Shame is a deflating feeling of personal worthlessness—like when you’re suddenly laid off without explanation even though the company is doing well. You’re hurting, and you feel there’s nobody to blame but yourself. Yet you can’t for the life of you figure out what you did wrong. “There must be something wrong with me, but what?”

This is Shame. Not guilt, but shame. You just want to disappear, or lie in bed, hoping to wake up and find out that it was only a dream. You have to keep active so you won’t get depressed. Maybe you watch sitcoms on television and feel edgy as the men all act like fools. Shame. Or you get caught peeking in a window at a girl undressing. Shame on you! You write a brilliant story on a friend’s computer and forget to save it. You know you can never rewrite it as well. And you think, “Not again! How stupid can I get?” There’s a war going on in your guts, and both sides are losing. Shame turns to discouragement, depression, and anger at yourself.

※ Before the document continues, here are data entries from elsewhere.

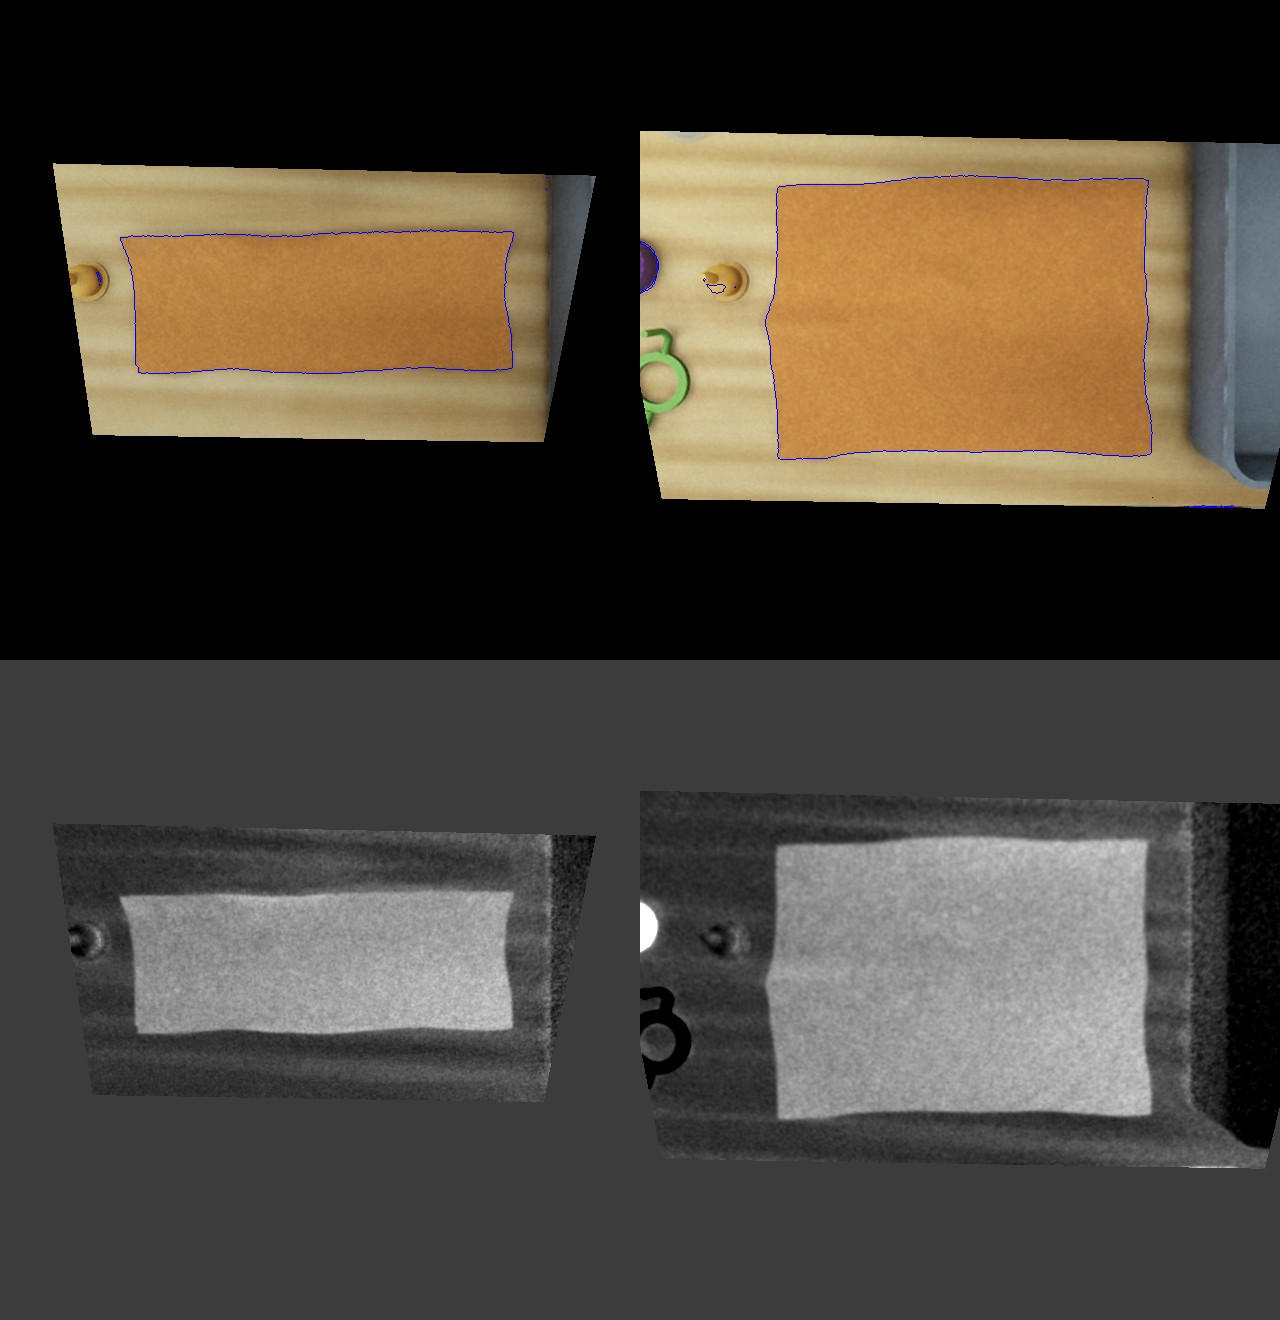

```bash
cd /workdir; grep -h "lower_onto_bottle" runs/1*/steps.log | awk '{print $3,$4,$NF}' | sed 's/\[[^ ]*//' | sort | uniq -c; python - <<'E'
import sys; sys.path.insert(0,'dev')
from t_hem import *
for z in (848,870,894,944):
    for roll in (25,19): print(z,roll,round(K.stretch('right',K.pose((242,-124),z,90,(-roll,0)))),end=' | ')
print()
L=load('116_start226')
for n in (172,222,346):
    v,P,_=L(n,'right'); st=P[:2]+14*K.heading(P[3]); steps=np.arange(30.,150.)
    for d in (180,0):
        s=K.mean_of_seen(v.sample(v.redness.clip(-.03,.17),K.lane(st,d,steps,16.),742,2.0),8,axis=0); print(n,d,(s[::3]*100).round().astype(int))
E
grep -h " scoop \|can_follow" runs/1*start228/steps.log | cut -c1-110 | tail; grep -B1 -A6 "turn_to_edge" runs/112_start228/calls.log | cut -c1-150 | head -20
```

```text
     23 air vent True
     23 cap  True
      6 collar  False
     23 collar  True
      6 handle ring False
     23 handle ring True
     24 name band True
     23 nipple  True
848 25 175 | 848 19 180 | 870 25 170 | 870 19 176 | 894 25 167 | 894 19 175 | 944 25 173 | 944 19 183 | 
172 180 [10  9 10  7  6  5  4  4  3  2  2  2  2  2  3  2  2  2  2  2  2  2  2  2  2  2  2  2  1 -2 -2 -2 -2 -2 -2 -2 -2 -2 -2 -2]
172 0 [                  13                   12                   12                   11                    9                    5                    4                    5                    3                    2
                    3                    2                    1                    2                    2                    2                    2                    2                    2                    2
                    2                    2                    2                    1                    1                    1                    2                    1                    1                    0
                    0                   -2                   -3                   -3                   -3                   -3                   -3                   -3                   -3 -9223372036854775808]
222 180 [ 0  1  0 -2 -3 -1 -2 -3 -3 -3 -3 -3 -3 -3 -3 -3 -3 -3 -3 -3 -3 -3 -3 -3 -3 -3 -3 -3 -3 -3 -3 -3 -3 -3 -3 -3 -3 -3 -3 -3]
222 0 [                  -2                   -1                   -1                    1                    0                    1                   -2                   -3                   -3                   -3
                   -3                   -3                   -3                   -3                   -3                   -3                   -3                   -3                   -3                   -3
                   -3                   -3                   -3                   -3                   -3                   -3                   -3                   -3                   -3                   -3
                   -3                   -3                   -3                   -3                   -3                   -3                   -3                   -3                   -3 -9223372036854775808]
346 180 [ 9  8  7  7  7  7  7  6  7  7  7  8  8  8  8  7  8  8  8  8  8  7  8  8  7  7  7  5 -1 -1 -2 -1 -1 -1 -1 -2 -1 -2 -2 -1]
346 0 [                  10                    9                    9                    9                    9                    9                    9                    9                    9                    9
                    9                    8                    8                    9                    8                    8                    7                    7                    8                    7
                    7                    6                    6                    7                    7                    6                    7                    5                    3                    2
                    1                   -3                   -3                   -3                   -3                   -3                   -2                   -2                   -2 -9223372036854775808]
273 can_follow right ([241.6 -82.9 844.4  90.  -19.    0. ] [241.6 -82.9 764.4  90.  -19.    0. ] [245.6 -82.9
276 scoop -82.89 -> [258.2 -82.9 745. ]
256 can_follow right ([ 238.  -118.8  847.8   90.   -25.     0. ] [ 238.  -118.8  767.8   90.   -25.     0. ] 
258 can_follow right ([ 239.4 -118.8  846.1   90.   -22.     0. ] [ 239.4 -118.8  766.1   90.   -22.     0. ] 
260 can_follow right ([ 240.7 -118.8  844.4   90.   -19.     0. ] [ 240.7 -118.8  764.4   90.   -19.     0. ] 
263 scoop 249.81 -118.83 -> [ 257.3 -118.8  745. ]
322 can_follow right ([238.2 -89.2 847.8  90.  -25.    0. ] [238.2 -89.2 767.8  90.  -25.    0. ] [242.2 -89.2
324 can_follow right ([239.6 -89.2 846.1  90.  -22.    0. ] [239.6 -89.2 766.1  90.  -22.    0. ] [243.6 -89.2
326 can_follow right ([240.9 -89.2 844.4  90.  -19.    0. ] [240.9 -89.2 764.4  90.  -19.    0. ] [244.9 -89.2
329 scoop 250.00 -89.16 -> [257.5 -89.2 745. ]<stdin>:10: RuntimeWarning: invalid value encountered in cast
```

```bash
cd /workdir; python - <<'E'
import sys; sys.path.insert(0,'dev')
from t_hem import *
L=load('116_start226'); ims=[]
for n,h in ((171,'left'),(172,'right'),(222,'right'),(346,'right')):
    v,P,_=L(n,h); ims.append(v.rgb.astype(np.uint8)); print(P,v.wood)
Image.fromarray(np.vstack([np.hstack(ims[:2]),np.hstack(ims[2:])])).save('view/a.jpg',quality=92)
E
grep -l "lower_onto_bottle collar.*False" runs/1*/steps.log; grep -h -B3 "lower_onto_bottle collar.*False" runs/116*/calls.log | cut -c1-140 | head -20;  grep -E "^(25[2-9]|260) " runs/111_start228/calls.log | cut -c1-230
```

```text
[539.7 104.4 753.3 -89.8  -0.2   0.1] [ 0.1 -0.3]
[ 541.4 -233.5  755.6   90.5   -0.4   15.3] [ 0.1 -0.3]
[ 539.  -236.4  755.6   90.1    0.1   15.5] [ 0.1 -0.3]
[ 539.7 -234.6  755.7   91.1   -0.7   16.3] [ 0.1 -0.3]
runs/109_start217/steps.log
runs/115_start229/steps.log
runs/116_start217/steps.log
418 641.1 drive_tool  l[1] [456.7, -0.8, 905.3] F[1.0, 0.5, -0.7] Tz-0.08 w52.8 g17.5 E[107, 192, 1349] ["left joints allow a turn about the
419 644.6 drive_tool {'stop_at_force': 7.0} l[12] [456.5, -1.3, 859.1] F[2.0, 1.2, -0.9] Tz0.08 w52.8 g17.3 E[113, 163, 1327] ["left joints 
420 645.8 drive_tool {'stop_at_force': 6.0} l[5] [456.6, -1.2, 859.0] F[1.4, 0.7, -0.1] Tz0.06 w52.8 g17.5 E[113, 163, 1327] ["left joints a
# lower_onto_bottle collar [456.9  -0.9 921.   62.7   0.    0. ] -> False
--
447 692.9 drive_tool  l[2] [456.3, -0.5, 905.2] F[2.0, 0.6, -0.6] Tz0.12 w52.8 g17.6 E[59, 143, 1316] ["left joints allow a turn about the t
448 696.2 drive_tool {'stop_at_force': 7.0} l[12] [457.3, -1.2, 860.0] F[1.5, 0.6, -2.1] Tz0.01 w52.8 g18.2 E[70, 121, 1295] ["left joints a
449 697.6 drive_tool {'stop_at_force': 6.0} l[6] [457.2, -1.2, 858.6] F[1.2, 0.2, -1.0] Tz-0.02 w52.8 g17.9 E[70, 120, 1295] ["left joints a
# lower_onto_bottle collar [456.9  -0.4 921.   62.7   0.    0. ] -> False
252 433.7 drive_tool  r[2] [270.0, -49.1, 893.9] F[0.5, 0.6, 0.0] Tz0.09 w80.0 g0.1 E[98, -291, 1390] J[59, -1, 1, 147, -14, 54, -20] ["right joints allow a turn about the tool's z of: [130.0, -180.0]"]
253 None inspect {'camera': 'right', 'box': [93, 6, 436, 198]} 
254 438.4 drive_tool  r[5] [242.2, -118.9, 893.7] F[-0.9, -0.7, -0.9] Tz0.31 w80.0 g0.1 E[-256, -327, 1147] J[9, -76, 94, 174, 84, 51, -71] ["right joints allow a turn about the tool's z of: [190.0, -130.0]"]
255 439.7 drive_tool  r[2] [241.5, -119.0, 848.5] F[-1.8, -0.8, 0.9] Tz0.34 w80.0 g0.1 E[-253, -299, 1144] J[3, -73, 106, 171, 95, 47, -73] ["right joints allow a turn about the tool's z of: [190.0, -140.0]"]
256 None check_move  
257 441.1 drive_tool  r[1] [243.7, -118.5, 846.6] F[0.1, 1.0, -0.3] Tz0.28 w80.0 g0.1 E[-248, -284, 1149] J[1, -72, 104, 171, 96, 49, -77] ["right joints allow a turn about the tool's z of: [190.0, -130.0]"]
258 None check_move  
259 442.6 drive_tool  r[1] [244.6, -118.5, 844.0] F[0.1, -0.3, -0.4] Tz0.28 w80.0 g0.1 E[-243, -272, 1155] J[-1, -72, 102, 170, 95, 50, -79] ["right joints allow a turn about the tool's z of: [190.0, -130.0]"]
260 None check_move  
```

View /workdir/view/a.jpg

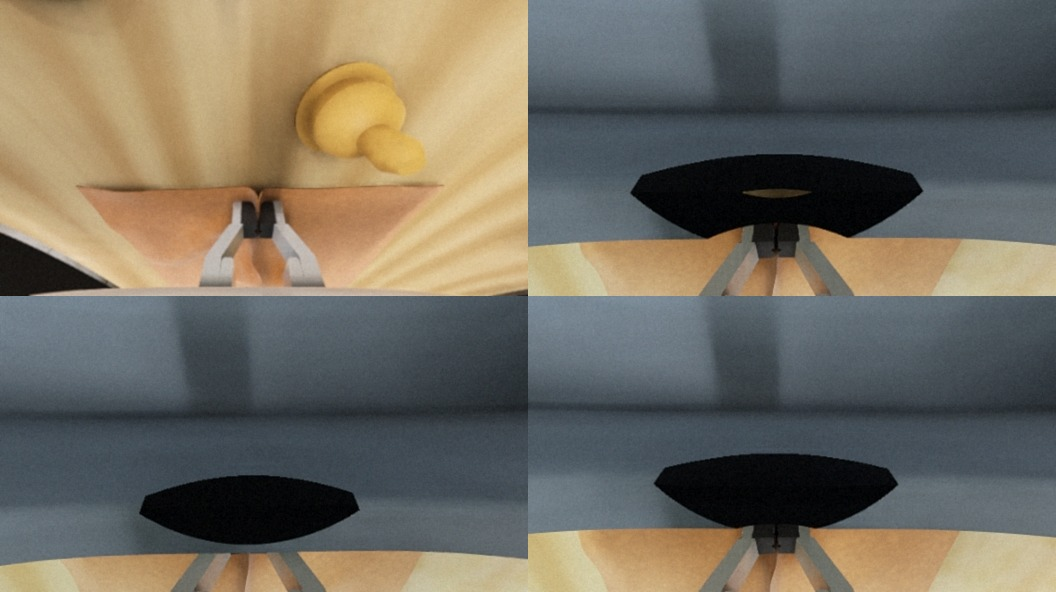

That’s where this book comes in. You will learn here how to keep shame from overwhelming you. You won’t eliminate all shame from your life; no man can do that. But you can learn how to handle it before it breaks you spirit or manifests as a major disease. Healing shame can be an exciting adventure, and it might even get to be fun.

Shame shapes, controls, and limits men’s lives. It is men’s most powerful negative affect. It drives men to war, to uncaring pollution, and to violence. If we men are to become whole human beings, we will have to understand, confront, and surmount the shame that now creates havoc in our lives.

Women also experience shame, and are deeply wounded by it. Both men’s and women’s lives are restricted by the use of shame to enforce gender roles and to control and manipulate us. David Ault (Seattle,WA) once pointed out that the shaming epithet “Tramp!” is used against both men and women to enforce gender roles.

But from birth, males are also subjected to another devastating shame message. It tells men, with almost hypnotic effect, that we should feel ashamed simply because we are male. Whatever we may call this message -- The Shame of Maleness (Schenk) or Basic Male Shame (Gagnon) – it places us in a Catch-22 predicament. We are shamed when we deviate from our traditional gender roles, but shamed also when we conform to these same roles. The book explores the sources of this shaming.

It is no accident that men are greatly outnumbered among therapy and counseling clients. Not only must we surmount the shame of not being able to go it alone, but we also face a therapeutic format and mind-set that is often alien to men’s style and mode of feeling, and is sometimes overtly hostile to masculinity.

It appears that socialization of females tends to develop fear in women, who account for more than 90 percent of clinical phobias. In contrast, many men develop a shame-driven, foolhardy fearlessness. Some may appear to be shameless, both uncaring and careless. We suspect that they really harbor a huge burden of shame inside, which is so painful that they fear to show any of it, even to themselves. Perhaps there is also a “shamelessness” that women manifest in relationships.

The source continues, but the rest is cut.